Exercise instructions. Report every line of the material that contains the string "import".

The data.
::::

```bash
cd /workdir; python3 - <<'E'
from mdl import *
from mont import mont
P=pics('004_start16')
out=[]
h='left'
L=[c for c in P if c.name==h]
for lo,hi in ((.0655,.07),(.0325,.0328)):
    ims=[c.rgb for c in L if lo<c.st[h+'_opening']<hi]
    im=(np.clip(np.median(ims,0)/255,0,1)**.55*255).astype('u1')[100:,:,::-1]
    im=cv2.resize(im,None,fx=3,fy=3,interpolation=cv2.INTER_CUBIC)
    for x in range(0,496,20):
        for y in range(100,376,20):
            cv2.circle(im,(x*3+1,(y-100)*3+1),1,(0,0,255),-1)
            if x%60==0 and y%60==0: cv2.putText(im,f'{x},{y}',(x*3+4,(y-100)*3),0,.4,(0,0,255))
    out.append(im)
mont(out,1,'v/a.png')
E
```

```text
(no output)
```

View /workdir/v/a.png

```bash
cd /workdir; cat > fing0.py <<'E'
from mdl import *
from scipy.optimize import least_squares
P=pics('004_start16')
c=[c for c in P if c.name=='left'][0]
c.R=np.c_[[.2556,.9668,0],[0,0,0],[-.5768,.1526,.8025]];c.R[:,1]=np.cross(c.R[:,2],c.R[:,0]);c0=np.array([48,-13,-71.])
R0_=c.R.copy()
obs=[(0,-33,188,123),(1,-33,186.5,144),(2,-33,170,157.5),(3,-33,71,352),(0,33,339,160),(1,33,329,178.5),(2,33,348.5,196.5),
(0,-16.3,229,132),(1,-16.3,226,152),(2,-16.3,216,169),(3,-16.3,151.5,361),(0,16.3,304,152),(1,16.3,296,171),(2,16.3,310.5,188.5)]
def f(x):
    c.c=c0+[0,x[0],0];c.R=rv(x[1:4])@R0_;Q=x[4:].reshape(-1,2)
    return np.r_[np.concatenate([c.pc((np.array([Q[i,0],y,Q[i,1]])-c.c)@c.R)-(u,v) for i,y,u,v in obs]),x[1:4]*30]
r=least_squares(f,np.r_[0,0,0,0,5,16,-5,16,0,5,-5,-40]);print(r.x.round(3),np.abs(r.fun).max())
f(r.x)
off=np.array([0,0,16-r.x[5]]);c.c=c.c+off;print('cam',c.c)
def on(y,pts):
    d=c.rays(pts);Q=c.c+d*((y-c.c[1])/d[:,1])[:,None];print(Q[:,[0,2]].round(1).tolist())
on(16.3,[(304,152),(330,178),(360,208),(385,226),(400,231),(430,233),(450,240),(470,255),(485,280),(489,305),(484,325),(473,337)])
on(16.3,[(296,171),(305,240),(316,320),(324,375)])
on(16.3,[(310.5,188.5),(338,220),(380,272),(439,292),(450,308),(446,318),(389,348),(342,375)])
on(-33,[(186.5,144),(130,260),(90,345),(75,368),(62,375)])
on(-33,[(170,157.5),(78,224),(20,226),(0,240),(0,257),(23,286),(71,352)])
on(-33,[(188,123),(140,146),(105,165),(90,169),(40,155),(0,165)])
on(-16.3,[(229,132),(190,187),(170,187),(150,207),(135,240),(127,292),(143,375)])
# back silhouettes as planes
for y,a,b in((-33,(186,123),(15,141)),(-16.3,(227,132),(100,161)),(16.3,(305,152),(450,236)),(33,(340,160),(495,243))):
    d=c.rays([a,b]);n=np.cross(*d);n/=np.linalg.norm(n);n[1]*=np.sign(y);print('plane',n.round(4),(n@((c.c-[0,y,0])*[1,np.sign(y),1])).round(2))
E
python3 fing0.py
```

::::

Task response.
from mdl import *
from mont import mont
from mdl import *
from scipy.optimize import least_squares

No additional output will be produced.